Dass es überhaupt so weit kommen konnte, sei auch Peter Schleifenheimer zu verdanken. Der Archäologiestudent aus Floß steuerte Rat und Tat zu dem spannenden Unterfangen bei. Überregionale Zusammenhänge erschlossen sich, als es zu Kontakten mit Barbara Lampe kam. Die Töpferin aus Oberammergau ließ es sich nicht nehmen, am Sonntag persönlich in der Grenzgemeinde vorbeizuschauen.

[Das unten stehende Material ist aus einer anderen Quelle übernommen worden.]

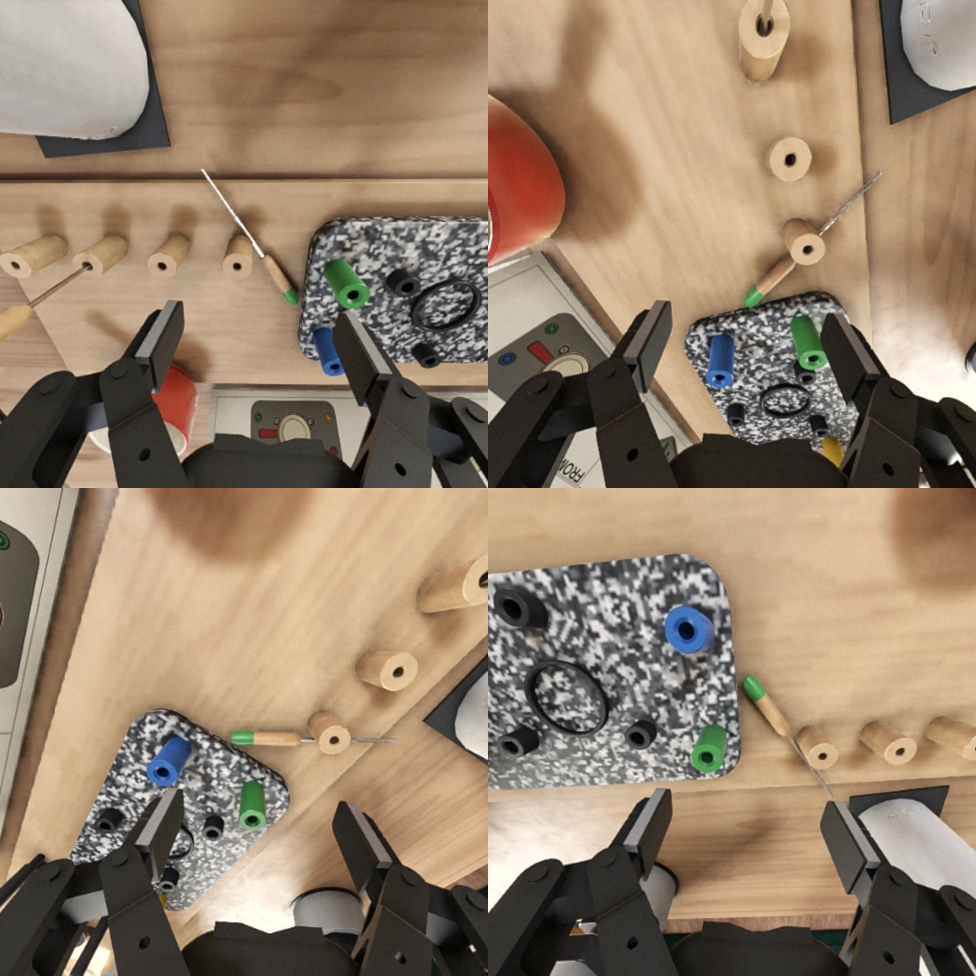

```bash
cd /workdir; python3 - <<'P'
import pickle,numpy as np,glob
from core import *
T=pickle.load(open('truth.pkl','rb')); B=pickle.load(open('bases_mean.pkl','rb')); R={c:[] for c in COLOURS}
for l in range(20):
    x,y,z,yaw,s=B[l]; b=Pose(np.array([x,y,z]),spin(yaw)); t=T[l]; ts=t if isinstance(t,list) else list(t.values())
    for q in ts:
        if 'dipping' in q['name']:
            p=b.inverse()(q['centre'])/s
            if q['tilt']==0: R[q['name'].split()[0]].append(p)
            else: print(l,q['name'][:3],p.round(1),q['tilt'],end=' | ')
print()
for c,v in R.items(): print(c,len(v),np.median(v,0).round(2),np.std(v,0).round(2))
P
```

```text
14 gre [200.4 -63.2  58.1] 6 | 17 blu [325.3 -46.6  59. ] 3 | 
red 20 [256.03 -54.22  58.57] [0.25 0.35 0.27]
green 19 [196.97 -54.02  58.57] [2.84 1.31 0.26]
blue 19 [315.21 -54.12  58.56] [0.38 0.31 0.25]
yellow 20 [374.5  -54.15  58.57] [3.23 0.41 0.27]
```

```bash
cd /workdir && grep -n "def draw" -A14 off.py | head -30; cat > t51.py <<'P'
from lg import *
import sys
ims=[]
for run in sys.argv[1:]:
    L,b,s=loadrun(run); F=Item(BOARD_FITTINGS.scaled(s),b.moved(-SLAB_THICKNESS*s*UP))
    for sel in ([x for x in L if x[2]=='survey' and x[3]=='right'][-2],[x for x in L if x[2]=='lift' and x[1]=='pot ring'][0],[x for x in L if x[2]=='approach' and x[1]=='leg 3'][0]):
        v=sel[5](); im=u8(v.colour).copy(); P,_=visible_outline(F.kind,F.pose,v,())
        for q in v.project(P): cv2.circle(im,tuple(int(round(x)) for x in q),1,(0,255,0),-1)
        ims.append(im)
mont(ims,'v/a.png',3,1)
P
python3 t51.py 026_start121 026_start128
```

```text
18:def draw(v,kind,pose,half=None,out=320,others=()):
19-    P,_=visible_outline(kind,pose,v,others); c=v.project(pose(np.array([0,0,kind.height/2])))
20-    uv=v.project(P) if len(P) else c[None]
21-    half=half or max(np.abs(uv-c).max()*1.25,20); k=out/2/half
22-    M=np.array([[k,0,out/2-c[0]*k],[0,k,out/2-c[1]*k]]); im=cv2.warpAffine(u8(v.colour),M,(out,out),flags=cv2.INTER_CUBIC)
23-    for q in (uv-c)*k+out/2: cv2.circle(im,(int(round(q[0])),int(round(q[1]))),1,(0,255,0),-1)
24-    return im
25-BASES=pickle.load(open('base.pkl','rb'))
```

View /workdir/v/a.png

Durch einen Zufall hatte sich herausgestellt, dass Lampe nach alten Vorlagen
Kacheln fertigt, die bis ins Kleinste mit den Funden in der Flossenbürger Ruine
übereinstimmen. Eine Erklärung dafür gibt es trotz intensiver Recherchen
nicht. "Vielleicht findet sich doch noch jemand, der Licht ins Dunkle
bringt", hoffte Schedl. Das gelte nicht nur für die Kacheln, sondern auch
für einige Eisenteile, deren Verwendungszweck sich nicht erschließt.
Für die Gemeinde gratulierte zweiter Bürgermeister Ernst Gruber zu der während
der kommenden Wochen zu sehenden Sonderausstellung: "Dass sich Richard
Schedl so intensiv mit der Vergangenheit unserer Burg befasst, ist ein echter Glücksfall.
Ihm ist es im Übrigen auch zu verdanken, dass das Burgmuseum vor zehn Jahren
entstand."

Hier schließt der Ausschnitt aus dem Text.